Cinquante ans de transhumance


J’ai décidé, au début des années 70, de photographier la transhumance à pied des ovins en Provence orientale car il était question à l’époque de l’interdire.
Cinquante ans plus tard, la transhumance à pied est toujours tolérée sans être officiellement permise. Beaucoup moins nombreux qu’autrefois, des troupeaux « font la route » en juin et en octobre dans les départements des Alpes de Haute Provence, des Alpes Maritimes et du Var.
La transhumance est une nécessité car il n’y a plus d’herbe à manger dans le bas pays à l’entrée de l’été alors que sur les alpages elle est abondante.
J’ai fait une vingtaine de fois la transhumance montante, l’amontanhage en provençal, et cinq fois la transhumance descendante, le demontanhage, la première en 1974, la dernière en 2019.
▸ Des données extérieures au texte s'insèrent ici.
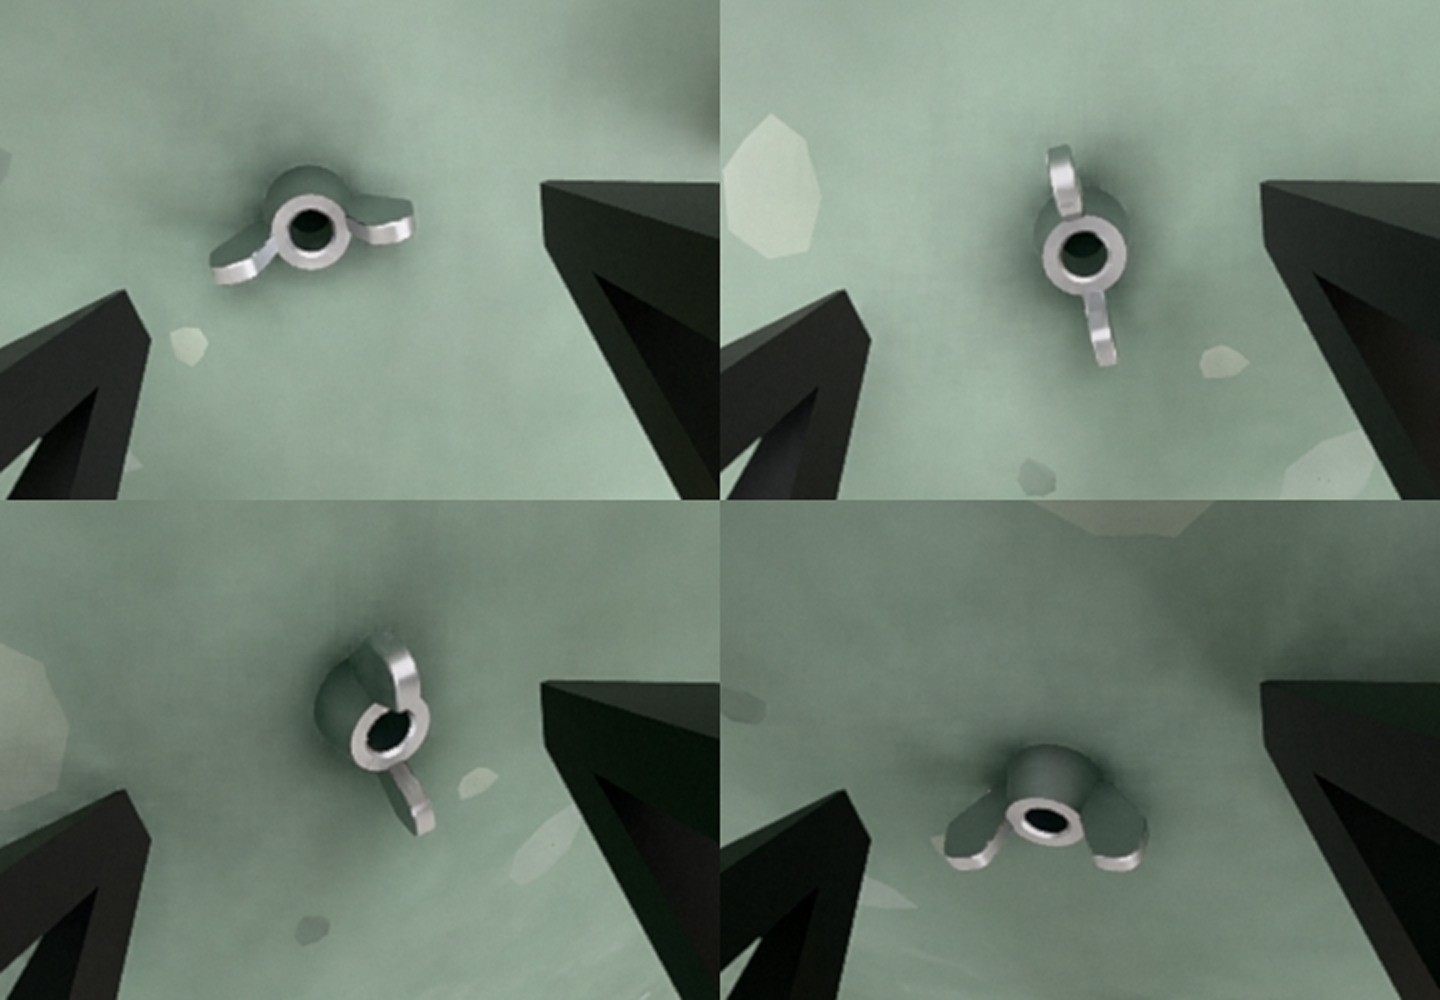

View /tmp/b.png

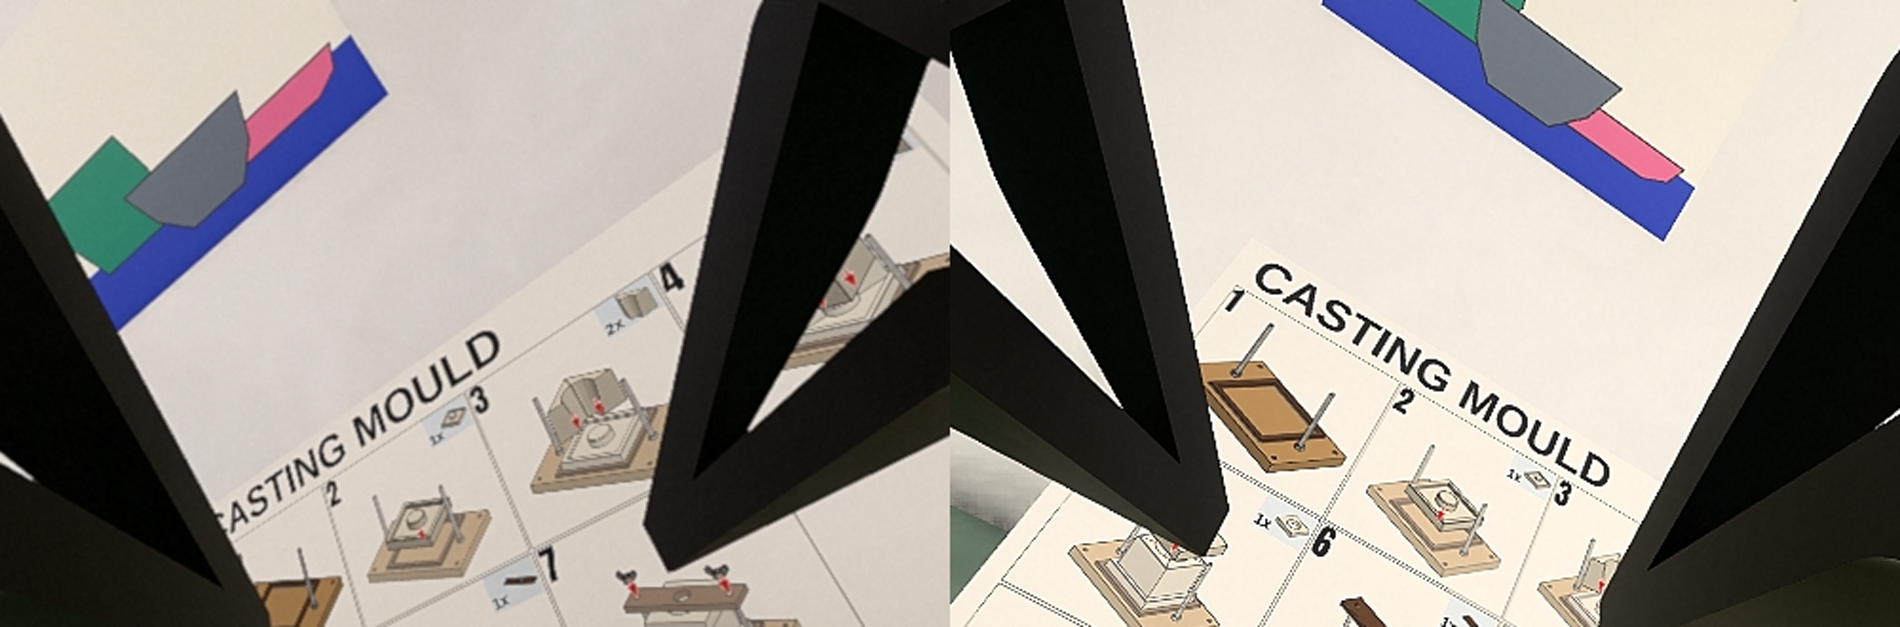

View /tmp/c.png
Ma transhumance la plus riche en photographies dignes d’intérêt est celle de juin 1975 qui m’avait permis, en sept jours de marche, de me rendre de Roquebrune sur Argens (83) à la montagne de l’Adrech sur la commune de Beuil, dans le Mercantour (06).
J’étais parti pour 3 jours de marche en compagnie d’Aman et Paul Goujon, Clément et Elie Michel. Après une journée consacrée au tri des bêtes et à rejoindre la ferme de Bartouille, commune de Briançonnet, j’étais reparti le lendemain avant l’aube pour 3 autres jours de marche.
Bartouille était la ferme de Julien et Raymonde Raynaud que j’avais rencontrés à cette occasion et qui étaient devenus mes amis. Nous parlions ensemble provençal. Je dispose d’une dizaine d’heures d’enregistrements de Julien qui avait beaucoup d’humour et une grande connaissance de son métier.
Ma transhumance la plus chère à mon cœur est celle de juin 1984. Mon fils François, 10 ans, avait marché entre Bartouille et la cabane de l’Adrech, notre destination. Pendant les trois premiers jours, il avait fait une partie du trajet dans le fourgon de Raymonde. Mais le dernier jour, li avait marché une dizaine d’heures pour le passage du mont Mounier.Entre 1975 et 1984, Julien avait dû rallonger la marche d’un jour, à cause d’un passage devenu trop dangereux près de Péone.
Julien a pris sa retraite en 1989, puis Bernard et Martine Bellini ont pris la relève. J’ai eu la chance de les accompagner en transhumance, comme sur cette photo en juin 2019. Aujourd’hui leur fils Nans est prêt à prendre la relève !
Chers souvenirs, la transhumance me rendrait intarissable.